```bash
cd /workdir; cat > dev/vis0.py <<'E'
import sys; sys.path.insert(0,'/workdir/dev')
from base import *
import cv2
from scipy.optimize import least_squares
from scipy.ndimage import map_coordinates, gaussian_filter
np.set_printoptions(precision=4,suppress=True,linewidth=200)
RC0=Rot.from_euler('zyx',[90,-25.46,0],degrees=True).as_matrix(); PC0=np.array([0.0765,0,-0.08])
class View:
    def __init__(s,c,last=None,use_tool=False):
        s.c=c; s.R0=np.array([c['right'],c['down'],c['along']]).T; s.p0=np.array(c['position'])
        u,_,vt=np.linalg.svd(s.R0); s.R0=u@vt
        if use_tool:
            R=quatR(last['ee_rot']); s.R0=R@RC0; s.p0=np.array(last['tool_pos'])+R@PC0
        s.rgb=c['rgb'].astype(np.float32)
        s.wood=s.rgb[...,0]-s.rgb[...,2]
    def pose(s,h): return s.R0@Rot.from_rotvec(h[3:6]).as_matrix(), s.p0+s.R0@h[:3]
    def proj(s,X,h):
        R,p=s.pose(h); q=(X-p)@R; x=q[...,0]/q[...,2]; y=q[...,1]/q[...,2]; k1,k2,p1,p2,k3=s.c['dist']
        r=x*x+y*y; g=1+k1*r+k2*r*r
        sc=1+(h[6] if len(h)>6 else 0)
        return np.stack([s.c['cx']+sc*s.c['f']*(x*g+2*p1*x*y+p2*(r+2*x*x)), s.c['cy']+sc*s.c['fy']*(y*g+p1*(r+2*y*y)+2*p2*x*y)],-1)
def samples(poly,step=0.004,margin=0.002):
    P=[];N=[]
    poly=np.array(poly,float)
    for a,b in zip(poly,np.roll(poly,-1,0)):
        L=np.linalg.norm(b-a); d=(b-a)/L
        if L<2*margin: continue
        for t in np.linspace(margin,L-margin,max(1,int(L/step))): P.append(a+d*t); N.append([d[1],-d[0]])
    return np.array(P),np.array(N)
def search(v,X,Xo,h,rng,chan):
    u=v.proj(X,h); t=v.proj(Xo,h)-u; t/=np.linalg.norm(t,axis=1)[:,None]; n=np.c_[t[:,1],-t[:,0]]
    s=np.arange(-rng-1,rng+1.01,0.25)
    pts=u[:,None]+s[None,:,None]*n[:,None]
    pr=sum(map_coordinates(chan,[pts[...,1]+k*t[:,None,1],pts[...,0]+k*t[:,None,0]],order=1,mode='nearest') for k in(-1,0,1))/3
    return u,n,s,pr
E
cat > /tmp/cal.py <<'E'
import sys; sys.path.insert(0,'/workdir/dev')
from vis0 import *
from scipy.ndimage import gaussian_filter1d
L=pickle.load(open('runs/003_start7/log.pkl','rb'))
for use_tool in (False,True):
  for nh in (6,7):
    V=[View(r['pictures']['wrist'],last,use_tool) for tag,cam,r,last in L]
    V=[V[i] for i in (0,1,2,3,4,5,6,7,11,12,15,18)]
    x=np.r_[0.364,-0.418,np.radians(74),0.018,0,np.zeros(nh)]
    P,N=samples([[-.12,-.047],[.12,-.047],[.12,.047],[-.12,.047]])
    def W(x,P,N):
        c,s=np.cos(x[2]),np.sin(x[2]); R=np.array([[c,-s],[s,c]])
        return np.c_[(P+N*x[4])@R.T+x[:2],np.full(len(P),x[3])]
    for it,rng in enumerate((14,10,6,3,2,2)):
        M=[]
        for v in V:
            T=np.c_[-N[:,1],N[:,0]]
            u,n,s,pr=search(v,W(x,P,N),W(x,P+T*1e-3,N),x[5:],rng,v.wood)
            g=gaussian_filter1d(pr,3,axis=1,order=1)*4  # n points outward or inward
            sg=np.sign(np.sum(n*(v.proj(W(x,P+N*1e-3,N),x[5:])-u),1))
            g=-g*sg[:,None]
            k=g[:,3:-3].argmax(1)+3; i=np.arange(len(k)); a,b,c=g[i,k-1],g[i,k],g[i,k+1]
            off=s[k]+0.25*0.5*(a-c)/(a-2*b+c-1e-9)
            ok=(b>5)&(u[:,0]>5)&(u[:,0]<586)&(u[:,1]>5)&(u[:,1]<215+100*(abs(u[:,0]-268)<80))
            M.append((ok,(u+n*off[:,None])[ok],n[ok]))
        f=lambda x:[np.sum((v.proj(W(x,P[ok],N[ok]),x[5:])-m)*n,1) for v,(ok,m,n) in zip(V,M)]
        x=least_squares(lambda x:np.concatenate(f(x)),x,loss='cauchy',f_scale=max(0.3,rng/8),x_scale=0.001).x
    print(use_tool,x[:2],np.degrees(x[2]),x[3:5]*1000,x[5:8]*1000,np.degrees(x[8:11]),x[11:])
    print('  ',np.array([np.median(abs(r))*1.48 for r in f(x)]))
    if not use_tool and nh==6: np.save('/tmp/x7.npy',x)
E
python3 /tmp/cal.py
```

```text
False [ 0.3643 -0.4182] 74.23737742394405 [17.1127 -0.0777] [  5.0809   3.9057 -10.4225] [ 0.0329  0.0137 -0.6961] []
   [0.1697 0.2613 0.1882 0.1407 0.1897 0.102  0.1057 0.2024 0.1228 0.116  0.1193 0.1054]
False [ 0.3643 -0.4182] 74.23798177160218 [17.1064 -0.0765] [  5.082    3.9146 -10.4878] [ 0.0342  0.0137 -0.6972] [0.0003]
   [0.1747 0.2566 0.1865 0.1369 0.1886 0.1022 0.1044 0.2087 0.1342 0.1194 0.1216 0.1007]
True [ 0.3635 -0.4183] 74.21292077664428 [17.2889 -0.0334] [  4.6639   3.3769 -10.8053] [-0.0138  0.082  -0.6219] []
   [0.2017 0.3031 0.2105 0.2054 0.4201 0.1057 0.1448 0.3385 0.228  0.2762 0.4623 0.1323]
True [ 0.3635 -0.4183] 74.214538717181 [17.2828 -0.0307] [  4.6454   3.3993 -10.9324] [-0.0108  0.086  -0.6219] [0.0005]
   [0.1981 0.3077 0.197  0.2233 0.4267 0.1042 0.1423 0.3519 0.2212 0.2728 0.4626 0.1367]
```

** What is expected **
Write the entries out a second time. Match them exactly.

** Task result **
```bash
cd /workdir; cat > dev/vis0.py <<'E'
import sys; sys.path.insert(0,'/workdir/dev')
from base import *
import cv2
from scipy.optimize import least_squares
from scipy.ndimage import map_coordinates, gaussian_filter
np.set_printoptions(precision=4,suppress=True,linewidth=200)
RC0=Rot.from_euler('zyx',[90,-25.46,0],degrees=True).as_matrix(); PC0=np.array([0.0765,0,-0.08])
class View:
    def __init__(s,c,last=None,use_tool=False):
        s.c=c; s.R0=np.array([c['right'],c['down'],c['along']]).T; s.p0=np.array(c['position'])
        u,_,vt=np.linalg.svd(s.R0); s.R0=u@vt
        if use_tool:
            R=quatR(last['ee_rot']); s.R0=R@RC0; s.p0=np.array(last['tool_pos'])+R@PC0
        s.rgb=c['rgb'].astype(np.float32)
        s.wood=s.rgb[...,0]-s.rgb[...,2]
    def pose(s,h): return s.R0@Rot.from_rotvec(h[3:6]).as_matrix(), s.p0+s.R0@h[:3]
    def proj(s,X,h):
        R,p=s.pose(h); q=(X-p)@R; x=q[...,0]/q[...,2]; y=q[...,1]/q[...,2]; k1,k2,p1,p2,k3=s.c['dist']
        r=x*x+y*y; g=1+k1*r+k2*r*r
        sc=1+(h[6] if len(h)>6 else 0)
        return np.stack([s.c['cx']+sc*s.c['f']*(x*g+2*p1*x*y+p2*(r+2*x*x)), s.c['cy']+sc*s.c['fy']*(y*g+p1*(r+2*y*y)+2*p2*x*y)],-1)
def samples(poly,step=0.004,margin=0.002):
    P=[];N=[]
    poly=np.array(poly,float)
    for a,b in zip(poly,np.roll(poly,-1,0)):
        L=np.linalg.norm(b-a); d=(b-a)/L
        if L<2*margin: continue
        for t in np.linspace(margin,L-margin,max(1,int(L/step))): P.append(a+d*t); N.append([d[1],-d[0]])
    return np.array(P),np.array(N)
def search(v,X,Xo,h,rng,chan):
    u=v.proj(X,h); t=v.proj(Xo,h)-u; t/=np.linalg.norm(t,axis=1)[:,None]; n=np.c_[t[:,1],-t[:,0]]
    s=np.arange(-rng-1,rng+1.01,0.25)
    pts=u[:,None]+s[None,:,None]*n[:,None]
    pr=sum(map_coordinates(chan,[pts[...,1]+k*t[:,None,1],pts[...,0]+k*t[:,None,0]],order=1,mode='nearest') for k in(-1,0,1))/3
    return u,n,s,pr
E
cat > /tmp/cal.py <<'E'
import sys; sys.path.insert(0,'/workdir/dev')
from vis0 import *
from scipy.ndimage import gaussian_filter1d
L=pickle.load(open('runs/003_start7/log.pkl','rb'))
for use_tool in (False,True):
  for nh in (6,7):
    V=[View(r['pictures']['wrist'],last,use_tool) for tag,cam,r,last in L]
    V=[V[i] for i in (0,1,2,3,4,5,6,7,11,12,15,18)]
    x=np.r_[0.364,-0.418,np.radians(74),0.018,0,np.zeros(nh)]
    P,N=samples([[-.12,-.047],[.12,-.047],[.12,.047],[-.12,.047]])
    def W(x,P,N):
        c,s=np.cos(x[2]),np.sin(x[2]); R=np.array([[c,-s],[s,c]])
        return np.c_[(P+N*x[4])@R.T+x[:2],np.full(len(P),x[3])]
    for it,rng in enumerate((14,10,6,3,2,2)):
        M=[]
        for v in V:
            T=np.c_[-N[:,1],N[:,0]]
            u,n,s,pr=search(v,W(x,P,N),W(x,P+T*1e-3,N),x[5:],rng,v.wood)
            g=gaussian_filter1d(pr,3,axis=1,order=1)*4  # n points outward or inward
            sg=np.sign(np.sum(n*(v.proj(W(x,P+N*1e-3,N),x[5:])-u),1))
            g=-g*sg[:,None]
            k=g[:,3:-3].argmax(1)+3; i=np.arange(len(k)); a,b,c=g[i,k-1],g[i,k],g[i,k+1]
            off=s[k]+0.25*0.5*(a-c)/(a-2*b+c-1e-9)
            ok=(b>5)&(u[:,0]>5)&(u[:,0]<586)&(u[:,1]>5)&(u[:,1]<215+100*(abs(u[:,0]-268)<80))
            M.append((ok,(u+n*off[:,None])[ok],n[ok]))
        f=lambda x:[np.sum((v.proj(W(x,P[ok],N[ok]),x[5:])-m)*n,1) for v,(ok,m,n) in zip(V,M)]
        x=least_squares(lambda x:np.concatenate(f(x)),x,loss='cauchy',f_scale=max(0.3,rng/8),x_scale=0.001).x
    print(use_tool,x[:2],np.degrees(x[2]),x[3:5]*1000,x[5:8]*1000,np.degrees(x[8:11]),x[11:])
    print('  ',np.array([np.median(abs(r))*1.48 for r in f(x)]))
    if not use_tool and nh==6: np.save('/tmp/x7.npy',x)
E
python3 /tmp/cal.py
```

```text
False [ 0.3643 -0.4182] 74.23737742394405 [17.1127 -0.0777] [  5.0809   3.9057 -10.4225] [ 0.0329  0.0137 -0.6961] []
   [0.1697 0.2613 0.1882 0.1407 0.1897 0.102  0.1057 0.2024 0.1228 0.116  0.1193 0.1054]
False [ 0.3643 -0.4182] 74.23798177160218 [17.1064 -0.0765] [  5.082    3.9146 -10.4878] [ 0.0342  0.0137 -0.6972] [0.0003]
   [0.1747 0.2566 0.1865 0.1369 0.1886 0.1022 0.1044 0.2087 0.1342 0.1194 0.1216 0.1007]
True [ 0.3635 -0.4183] 74.21292077664428 [17.2889 -0.0334] [  4.6639   3.3769 -10.8053] [-0.0138  0.082  -0.6219] []
   [0.2017 0.3031 0.2105 0.2054 0.4201 0.1057 0.1448 0.3385 0.228  0.2762 0.4623 0.1323]
True [ 0.3635 -0.4183] 74.214538717181 [17.2828 -0.0307] [  4.6454   3.3993 -10.9324] [-0.0108  0.086  -0.6219] [0.0005]
   [0.1981 0.3077 0.197  0.2233 0.4267 0.1042 0.1423 0.3519 0.2212 0.2728 0.4626 0.1367]
```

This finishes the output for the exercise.